Pop-Tarts are dry. Really dry. They need to be washed down with something, and all I had available was our office coffee, about which the less said, the better. Our office coffee is terrible and I only drink it because it's a free source of caffeine. It is oily and bitter and coats my mouth with oily coffee residue, a coating that I can feel and that I know (because Sweetie tells me so) that others can smell, so the less coffee I drink at the office, the better off I, and everyone who runs into me during the day, is.

Drinking the office coffee with a Pop-Tart is out of the question; mixing those flavors would probably put me off Pop-Tarts faster and more permanently than the Great Hamburger Helper Disaster (a story for another day) put me off Hamburger Helper... and wrecked a very good briefcase.

I had a soda with me, but that soda needed to be saved for lunch, which left, as Sweetie pointed out, water.
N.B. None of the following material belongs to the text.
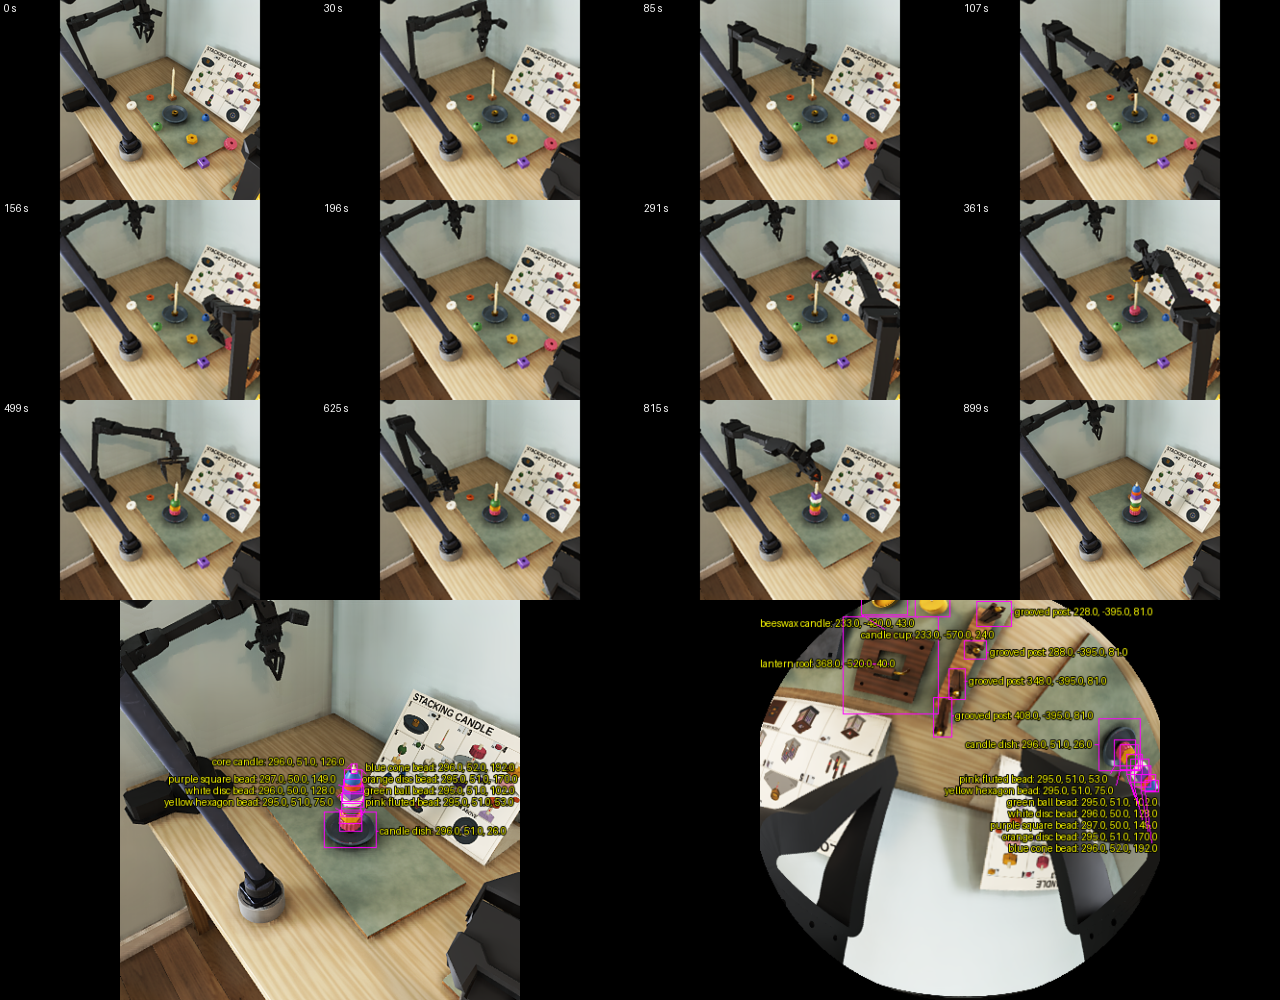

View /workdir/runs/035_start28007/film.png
I can't drink water with a meal. That's just lame. Water is to be drunk when working out, or when waiting for your appetizers to arrive at Denny's. Water isn't a drink to be had with a meal.

With no drink option, the Pop-Tart was out as a potential breakfast, which left only microwave popcorn or a Reese's Peanut Butter Cup that probably was packed into a lunch around Halloween and then put into the Extra Food drawer.

I don't have to explain why a Reese's Peanut Butter Cup is more acceptable as a breakfast food than, say a handful of the red licorice that we have in the cupboard where the Pop Tarts used to be but weren't this morning, because I didn't immediately eat the Peanut Butter Cup for breakfast. I opted, faced with no good solution, to simply skip breakfast today. I reasoned that it would not kill me to not eat breakfast one day out of the week, that it would probably help me lose a little weight and get more in shape, and that therefore today, I would not eat breakfast but I'd simply wait until lunch.

I then congratulated myself on both my willpower and my ability to maintain a strict demarcation of what IS acceptable for breakfast (toaster-cooked frozen cinnamon rolls) and what is NOT acceptable for breakfast (leftover Halloween treats). But I was a little early on that, because by ten a.m. I was famished and was not going to make it even to eleven, which is when I usually break down and eat my lunch, so I caved and ate the Reese's for breakfast.

Although I suppose by then, it was brunch. Which makes it okay.